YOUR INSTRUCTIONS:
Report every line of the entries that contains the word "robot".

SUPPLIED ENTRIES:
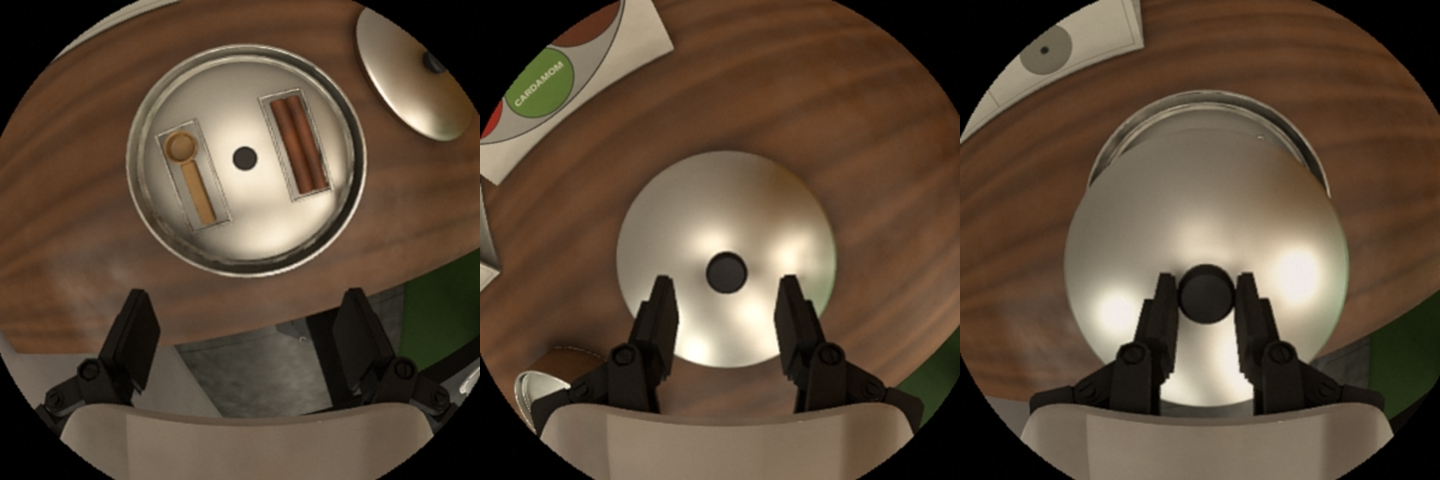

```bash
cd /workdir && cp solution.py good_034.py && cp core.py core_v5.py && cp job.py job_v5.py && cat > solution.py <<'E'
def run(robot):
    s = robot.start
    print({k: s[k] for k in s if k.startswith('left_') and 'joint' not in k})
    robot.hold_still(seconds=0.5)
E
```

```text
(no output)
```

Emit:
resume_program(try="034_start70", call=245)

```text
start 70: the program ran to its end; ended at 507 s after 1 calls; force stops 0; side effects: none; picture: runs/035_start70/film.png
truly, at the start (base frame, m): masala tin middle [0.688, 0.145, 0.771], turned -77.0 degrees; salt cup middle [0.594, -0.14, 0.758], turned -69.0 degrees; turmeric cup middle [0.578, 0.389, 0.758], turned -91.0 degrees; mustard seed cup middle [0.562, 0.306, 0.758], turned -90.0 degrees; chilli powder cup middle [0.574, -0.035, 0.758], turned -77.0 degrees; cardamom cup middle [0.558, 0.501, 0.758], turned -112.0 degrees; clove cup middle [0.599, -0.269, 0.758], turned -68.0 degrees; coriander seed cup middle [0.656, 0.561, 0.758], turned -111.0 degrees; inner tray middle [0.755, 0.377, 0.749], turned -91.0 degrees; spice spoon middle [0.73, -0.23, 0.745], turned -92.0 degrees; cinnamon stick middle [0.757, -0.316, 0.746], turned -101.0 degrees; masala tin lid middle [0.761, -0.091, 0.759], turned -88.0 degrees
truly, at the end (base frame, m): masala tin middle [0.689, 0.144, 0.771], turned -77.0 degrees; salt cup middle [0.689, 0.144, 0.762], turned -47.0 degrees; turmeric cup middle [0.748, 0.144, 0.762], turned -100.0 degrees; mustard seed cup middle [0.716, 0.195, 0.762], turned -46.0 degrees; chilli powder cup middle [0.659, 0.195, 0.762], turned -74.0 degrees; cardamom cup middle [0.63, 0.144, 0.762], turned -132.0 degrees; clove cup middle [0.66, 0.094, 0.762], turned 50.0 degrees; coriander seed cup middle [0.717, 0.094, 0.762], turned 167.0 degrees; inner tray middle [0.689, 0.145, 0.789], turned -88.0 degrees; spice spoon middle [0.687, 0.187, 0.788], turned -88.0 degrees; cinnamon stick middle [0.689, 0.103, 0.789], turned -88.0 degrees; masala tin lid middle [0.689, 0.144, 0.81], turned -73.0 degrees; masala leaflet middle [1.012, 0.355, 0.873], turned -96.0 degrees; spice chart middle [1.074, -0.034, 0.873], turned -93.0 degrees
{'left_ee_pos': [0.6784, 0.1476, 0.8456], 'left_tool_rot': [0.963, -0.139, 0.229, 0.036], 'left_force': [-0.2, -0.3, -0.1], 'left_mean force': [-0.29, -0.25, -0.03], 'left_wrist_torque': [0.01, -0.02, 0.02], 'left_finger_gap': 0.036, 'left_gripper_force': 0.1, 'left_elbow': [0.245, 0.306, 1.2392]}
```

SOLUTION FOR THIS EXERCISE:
def run(robot):
    s = robot.start
    robot.hold_still(seconds=0.5)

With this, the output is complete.